En couverture : L’assaut des ours par Jacques Mahan, illustration anonyme.
Sommaire :
- Texte sous images : Hans Allew le pirate, anonyme, illustré par Henry Steimer – Le Dragon d’émeraude par Jacques Mahan (José Moselli), illustré par Janko.
- Humour : E. Nicolson : Barbassou, Thomen, Tybalt et Forton.
- Nouvelle : L’assaut des ours par Jacques Mahan, illustration anonyme – En chassant l’écureuil rayé, anonyme, illustration de Jacques Abeillé – Les œufs de Pâques, texte anonyme illustré par Fred Bennett (traduction non créditée d’un récit anglais, une aventure de jeunes détectives malgré eux).
- Romans : Le claim 29 de Pierre Agay, illustré par Janko – Les mystères de la mer de corail de José Moselli, illustration de René Gary.
Il y a un peu moins d’un siècle paraissait L’Intrépide, une revue pour la jeunesse dont j’ai déjà parlé ici dans d’autres articles. Ce magazine des éditeurs Offenstadt demeure le témoignage populaire d’une époque belliqueuse et colonialiste, bien qu’incroyablement naïve et romantique. Les explorations des territoires inconnus enflamment les lecteurs adolescents au sortir de la Première Guerre mondiale. Il s’agit de reconquérir un peu de cette virilité perdue lors du conflit et pour la conforter, rappeler leur supériorité sur les peuples exotiques. L’Intrépide leur fournit leur comptant de rêves de gloire et de faits extraordinaires que les héros vaincront souvent grâce à leur adresse, leur astuce et la force de leur technologie moderne. Le magazine exalte aussi, hélas, leur racisme et leur agressivité comme des composantes nécessaires pour conquérir le monde plutôt que pour le découvrir.
Dans le numéro 503 du 11 avril 1920, la nature imprévisible et dangereuse fait la première de couverture, l’illustration n’est pas créditée, pour L’assaut des ours par Jacques Mahan (Moselli). Une attaque dramatique au cœur d’un hiver canadien particulièrement rude. quand une bande d’ours géants, rendus fous par la faim, attaque la cabane de deux trappeurs.
Une autre nouvelle – dont l’auteur reste anonyme, mais l’illustrateur identifié : Jacques Abeillé –, située au centre de l’Australie, va encore plus loin.
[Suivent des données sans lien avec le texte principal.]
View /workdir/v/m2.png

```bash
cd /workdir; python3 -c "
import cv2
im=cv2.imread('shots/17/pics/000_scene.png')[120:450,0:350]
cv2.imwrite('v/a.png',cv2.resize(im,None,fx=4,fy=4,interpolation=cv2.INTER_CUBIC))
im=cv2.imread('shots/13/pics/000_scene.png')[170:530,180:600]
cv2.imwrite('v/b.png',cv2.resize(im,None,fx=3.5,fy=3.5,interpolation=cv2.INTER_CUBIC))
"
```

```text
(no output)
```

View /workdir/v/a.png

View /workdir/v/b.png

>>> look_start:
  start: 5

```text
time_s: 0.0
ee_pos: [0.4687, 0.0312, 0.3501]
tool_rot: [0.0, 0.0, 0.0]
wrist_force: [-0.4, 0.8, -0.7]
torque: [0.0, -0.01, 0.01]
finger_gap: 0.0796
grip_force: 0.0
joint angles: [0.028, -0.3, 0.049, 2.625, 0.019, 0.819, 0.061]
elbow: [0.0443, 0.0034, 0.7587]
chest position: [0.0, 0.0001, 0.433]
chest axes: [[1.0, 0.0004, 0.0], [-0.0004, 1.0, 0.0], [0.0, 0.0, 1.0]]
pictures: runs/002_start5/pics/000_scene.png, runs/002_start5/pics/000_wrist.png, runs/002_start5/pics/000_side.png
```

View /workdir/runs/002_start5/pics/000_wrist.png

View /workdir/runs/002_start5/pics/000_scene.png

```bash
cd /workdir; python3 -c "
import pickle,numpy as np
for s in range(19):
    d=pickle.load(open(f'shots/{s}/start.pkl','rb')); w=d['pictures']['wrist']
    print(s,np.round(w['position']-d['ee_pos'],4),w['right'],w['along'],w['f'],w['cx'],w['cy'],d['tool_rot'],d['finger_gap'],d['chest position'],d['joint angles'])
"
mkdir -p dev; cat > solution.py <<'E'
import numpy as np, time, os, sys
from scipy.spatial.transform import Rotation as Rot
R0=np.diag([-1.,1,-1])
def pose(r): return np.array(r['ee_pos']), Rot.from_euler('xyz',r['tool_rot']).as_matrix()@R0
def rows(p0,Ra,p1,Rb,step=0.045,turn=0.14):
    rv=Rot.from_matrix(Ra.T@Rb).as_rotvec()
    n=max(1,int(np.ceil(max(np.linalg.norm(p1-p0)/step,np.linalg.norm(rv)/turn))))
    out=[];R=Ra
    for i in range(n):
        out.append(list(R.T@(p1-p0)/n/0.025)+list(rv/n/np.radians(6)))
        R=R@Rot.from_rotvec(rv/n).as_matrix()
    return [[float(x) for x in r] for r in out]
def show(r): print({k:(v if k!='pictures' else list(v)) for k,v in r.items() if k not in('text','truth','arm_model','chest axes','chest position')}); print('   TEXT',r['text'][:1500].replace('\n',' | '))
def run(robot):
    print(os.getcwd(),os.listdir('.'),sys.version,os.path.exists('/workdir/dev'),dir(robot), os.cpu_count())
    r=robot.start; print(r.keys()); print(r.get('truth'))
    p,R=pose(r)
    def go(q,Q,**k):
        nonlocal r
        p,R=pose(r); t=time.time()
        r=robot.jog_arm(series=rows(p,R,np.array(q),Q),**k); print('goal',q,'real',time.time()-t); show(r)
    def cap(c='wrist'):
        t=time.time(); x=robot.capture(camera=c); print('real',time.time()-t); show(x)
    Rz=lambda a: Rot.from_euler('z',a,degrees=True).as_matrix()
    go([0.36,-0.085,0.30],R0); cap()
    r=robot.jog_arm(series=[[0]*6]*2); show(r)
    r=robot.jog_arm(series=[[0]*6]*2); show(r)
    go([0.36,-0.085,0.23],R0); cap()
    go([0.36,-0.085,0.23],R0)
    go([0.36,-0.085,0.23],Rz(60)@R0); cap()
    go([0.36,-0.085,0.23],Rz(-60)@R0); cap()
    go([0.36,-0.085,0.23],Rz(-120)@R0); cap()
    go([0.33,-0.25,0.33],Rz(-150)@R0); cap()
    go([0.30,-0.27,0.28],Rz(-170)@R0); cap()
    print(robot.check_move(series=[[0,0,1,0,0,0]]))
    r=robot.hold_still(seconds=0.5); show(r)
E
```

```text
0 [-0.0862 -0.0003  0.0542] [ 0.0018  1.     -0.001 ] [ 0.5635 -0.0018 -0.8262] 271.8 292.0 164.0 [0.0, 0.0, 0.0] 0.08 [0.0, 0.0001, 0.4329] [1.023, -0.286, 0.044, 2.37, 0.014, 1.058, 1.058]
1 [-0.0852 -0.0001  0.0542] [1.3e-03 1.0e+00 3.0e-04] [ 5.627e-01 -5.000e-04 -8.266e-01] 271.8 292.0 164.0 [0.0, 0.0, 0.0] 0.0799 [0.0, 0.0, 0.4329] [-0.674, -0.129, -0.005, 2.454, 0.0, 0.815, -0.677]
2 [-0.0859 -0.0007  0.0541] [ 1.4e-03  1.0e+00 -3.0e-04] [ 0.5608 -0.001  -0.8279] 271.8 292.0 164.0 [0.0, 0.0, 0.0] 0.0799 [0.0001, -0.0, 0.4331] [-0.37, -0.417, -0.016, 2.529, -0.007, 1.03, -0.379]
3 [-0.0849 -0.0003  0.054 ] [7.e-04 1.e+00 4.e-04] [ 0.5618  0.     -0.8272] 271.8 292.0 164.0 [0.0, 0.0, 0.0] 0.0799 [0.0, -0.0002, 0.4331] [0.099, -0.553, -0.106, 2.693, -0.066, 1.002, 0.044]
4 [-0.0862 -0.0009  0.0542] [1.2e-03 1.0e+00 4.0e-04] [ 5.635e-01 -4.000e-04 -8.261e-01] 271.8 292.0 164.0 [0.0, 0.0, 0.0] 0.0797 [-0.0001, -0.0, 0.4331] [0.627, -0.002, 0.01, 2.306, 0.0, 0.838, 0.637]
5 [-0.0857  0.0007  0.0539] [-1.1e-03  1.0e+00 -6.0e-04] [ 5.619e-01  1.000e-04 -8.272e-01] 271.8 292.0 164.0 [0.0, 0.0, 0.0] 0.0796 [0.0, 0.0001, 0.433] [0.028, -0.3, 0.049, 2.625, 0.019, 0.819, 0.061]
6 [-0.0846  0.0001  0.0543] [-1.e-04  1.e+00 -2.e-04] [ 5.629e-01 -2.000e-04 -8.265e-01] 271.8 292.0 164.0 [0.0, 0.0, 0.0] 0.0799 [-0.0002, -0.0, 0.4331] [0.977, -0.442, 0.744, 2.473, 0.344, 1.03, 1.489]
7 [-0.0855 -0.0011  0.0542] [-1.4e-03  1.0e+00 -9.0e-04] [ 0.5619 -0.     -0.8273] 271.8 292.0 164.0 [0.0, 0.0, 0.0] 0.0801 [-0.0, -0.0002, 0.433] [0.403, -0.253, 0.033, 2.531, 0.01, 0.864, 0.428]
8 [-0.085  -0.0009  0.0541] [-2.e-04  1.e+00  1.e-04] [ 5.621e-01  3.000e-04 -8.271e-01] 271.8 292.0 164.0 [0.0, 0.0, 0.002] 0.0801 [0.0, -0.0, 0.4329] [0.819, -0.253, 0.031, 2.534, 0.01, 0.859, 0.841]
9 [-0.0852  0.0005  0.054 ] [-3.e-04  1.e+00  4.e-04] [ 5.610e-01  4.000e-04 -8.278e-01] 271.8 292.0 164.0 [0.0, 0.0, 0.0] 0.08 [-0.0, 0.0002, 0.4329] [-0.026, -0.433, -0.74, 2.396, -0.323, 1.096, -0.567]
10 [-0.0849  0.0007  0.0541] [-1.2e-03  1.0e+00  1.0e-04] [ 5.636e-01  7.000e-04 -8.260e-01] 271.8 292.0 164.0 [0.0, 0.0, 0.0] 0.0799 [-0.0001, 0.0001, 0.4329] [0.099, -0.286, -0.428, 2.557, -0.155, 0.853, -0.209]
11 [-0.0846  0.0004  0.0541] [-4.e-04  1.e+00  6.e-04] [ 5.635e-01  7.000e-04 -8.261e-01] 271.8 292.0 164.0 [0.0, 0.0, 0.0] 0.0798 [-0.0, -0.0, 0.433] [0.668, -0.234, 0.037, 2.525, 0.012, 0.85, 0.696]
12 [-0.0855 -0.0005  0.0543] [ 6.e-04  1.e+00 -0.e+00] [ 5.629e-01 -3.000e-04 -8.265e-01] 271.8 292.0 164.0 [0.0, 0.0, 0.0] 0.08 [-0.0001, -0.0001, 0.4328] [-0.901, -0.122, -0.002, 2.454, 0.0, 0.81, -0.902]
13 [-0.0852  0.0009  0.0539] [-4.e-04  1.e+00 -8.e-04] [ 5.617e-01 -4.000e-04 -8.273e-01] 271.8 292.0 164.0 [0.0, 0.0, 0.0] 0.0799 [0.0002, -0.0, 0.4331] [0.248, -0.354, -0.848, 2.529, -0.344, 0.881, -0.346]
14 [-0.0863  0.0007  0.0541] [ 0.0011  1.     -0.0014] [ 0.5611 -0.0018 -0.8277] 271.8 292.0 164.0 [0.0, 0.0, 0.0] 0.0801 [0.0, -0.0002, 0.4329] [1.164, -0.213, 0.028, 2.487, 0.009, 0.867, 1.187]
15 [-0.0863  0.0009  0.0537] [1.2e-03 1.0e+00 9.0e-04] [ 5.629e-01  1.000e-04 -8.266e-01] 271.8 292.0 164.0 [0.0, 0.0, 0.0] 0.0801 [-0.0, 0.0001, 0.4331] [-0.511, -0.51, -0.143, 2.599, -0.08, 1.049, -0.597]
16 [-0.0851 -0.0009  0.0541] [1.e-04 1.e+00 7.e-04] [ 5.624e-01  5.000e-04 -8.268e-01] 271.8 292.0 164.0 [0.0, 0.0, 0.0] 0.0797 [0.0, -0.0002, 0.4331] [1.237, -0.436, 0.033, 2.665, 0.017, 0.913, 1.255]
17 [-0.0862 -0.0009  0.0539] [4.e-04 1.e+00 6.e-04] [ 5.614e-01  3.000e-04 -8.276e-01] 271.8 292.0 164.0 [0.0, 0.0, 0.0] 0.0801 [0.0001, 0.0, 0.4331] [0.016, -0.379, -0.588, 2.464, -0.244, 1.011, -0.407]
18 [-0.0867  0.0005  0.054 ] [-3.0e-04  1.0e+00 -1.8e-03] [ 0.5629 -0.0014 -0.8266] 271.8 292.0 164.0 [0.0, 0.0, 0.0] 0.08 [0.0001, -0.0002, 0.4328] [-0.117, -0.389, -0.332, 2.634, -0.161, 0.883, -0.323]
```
En chassant l’écureuil rayé ne présageait rien de particulier, si ce n’est une chasse un peu spécialisée, et pourtant, elle se révèle extraordinaire dans cette région redoutable où « tout est mystère et piège », où la végétation ne pousse pas en feuillage, mais porte plutôt « des lames de fer-blanc ». Alors que le narrateur chasse à cheval avec son ami Helbow et « son domestique nègre » Jack, ils croisent une bande d’écureuils jouant dans les arbres hauts, les Occidentaux décident d’en occire un pour leur collection. Aussitôt décidé, aussitôt tiré : la gracieuse bestiole s’abat vers le sol quand un incident ahurissant survient, puis un autre.
Une histoire que je vous invite à découvrir ci-dessous, reproduite depuis l’original et numérisée par mes soins.
∴
Les grandes aventures
En chassant l’écureuil rayé
Le récit qu’on va lire est extrait du carnet de route d’un des premiers voyageurs qui se soient risqués au centre de l’Australie.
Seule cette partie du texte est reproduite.